The National Health Insurance Administration has begun to partially cover chimeric antigen receptor T-cell (CAR-T) therapy, benefiting 100 people diagnosed with certain types of leukemia or lymphoma every year, it said yesterday.
The provisional expansion, which is set to increase National Health Insurance (NHI) costs by NT$800 million (US$24.71 million) annually, took effect on Wednesday, agency Director-General Shih Chung-liang (石崇良) said.
The policy marked CAR-T therapy as the first cellular therapy to be covered by the NHI, he said.
Photo: CNA
CAR-T therapy utilizes the transplantation of genetically modified T-cells to treat some types of cancer, including acute lymphoblastic leukemia and diffuse large B-cell lymphoma.

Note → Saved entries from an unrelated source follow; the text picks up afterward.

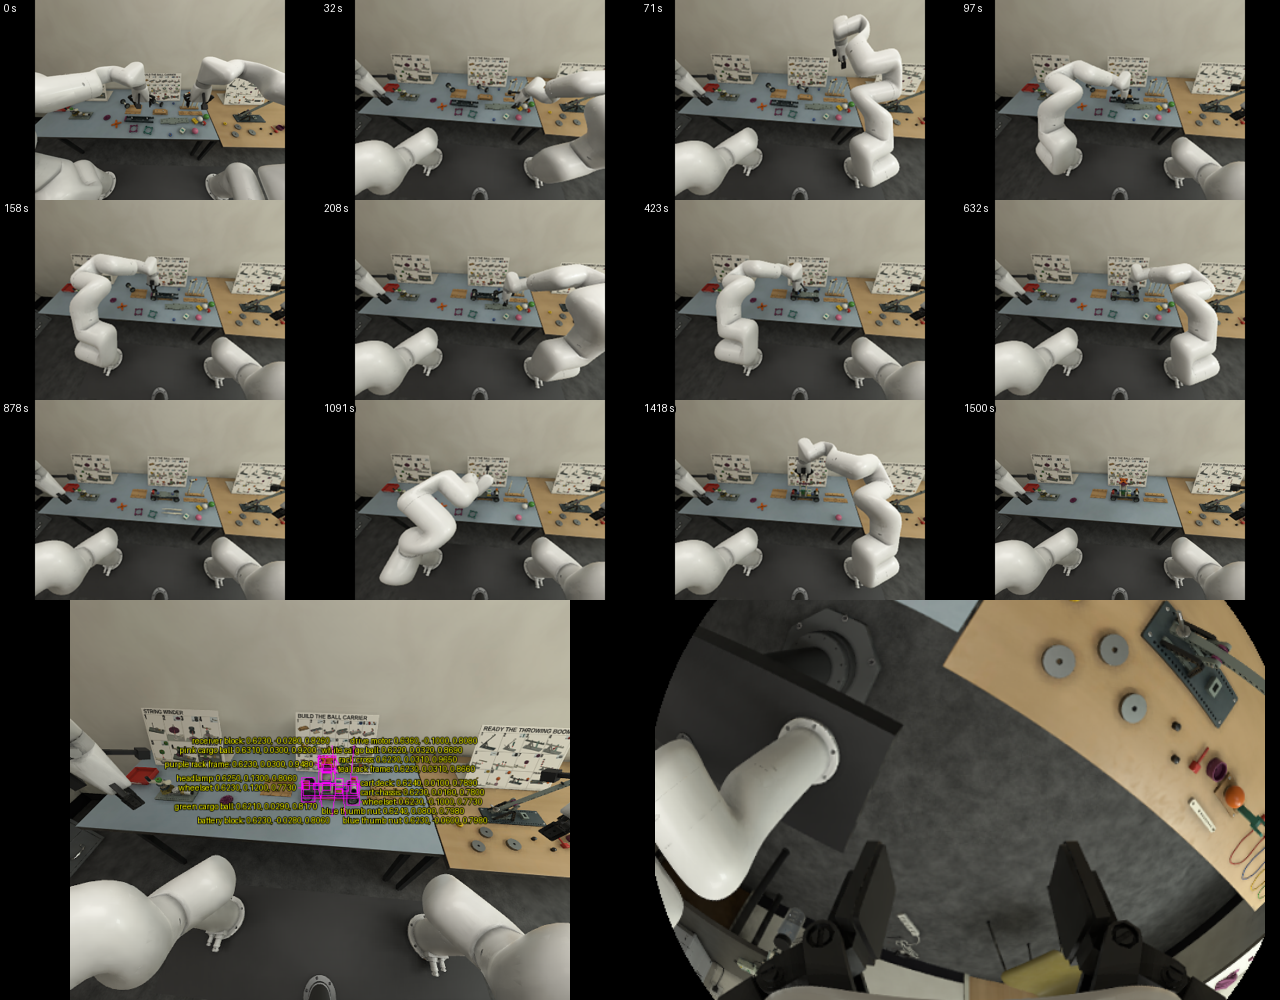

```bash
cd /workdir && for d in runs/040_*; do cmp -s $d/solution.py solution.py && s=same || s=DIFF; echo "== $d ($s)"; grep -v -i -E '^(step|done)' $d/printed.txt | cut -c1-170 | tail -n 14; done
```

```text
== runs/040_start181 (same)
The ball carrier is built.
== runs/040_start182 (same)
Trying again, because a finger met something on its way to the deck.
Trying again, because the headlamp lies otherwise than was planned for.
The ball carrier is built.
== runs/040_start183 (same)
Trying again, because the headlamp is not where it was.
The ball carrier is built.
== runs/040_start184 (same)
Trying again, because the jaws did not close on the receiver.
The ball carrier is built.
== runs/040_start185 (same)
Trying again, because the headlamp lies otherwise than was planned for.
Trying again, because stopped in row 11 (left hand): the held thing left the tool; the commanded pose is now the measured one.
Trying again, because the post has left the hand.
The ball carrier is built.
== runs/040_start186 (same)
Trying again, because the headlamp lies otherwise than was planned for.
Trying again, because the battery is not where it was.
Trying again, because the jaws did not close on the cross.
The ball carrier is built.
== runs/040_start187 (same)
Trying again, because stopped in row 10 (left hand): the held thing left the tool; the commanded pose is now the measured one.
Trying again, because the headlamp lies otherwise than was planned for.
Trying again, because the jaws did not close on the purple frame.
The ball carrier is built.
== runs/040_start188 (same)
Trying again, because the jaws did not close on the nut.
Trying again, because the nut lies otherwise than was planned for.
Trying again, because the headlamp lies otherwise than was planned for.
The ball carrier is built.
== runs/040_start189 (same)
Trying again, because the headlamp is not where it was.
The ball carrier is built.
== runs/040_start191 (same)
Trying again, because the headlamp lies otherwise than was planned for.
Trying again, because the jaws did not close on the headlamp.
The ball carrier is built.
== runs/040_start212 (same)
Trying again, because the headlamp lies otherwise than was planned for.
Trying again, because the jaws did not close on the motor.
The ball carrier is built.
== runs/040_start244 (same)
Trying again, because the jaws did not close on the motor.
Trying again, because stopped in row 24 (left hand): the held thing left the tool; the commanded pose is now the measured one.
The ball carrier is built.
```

Drugs utilized for the therapy were formerly a self-paid medication that cost patients up to NT$13 million per year, a sum NHI coverage has reduced to NT$8.19 million per year, Shih said, adding that drugs cost NT$15 million per year for patients in the US.
Coverage for the drugs is tentative and its continuation would depend on CAR-T therapy’s observed effectiveness in the real world, the agency said, adding that a total of four types of cancer drugs currently fall under provisional insurance coverage.
The NHI currently covers the use of Kymriah in patients with acute lymphoblastic leukemia and diffuse large B-cell lymphoma, said Lee Chih-cheng (李啟誠), an oncologist at Hualien Tzu Chi Hospital.
This type of cancer drug is being prescribed at National Taiwan University Hospital and its cancer center; Linkou Chang Gung Memorial Hospital; China Medical University Hospital and its cancer center; Taichung Veterans General Hospital; and Hualien Tzu Chi Hospital, he said.
Acute lymphoblastic leukemia mainly affects children between three and five years of age, with recurrence in 15 percent to 20 percent of patients, said Huang Wei-han (黃威翰), another oncologist at Hualien Tzu Chi Hospital.
Patients with a recurrence of this type of cancer report a survival rate of 30 percent to 50 percent after five years, he said.
Diffuse large B-cell lymphoma is a cancer mainly affecting elderly people, and the disease has a 50 percent recurrence rate in adults, Huang said, adding that patients with a recurrence report a 10 percent survival rate after five years.
CAR-T therapy achieves complete response in 62 percent of acute lymphoblastic leukemia patients and 40 percent of diffuse large B-cell lymphoma patients, said Hematology Society of Taiwan secretary-general Huang Tai-chung (黃泰中).
The therapy could sometimes achieve these results with just one round of treatment, he added.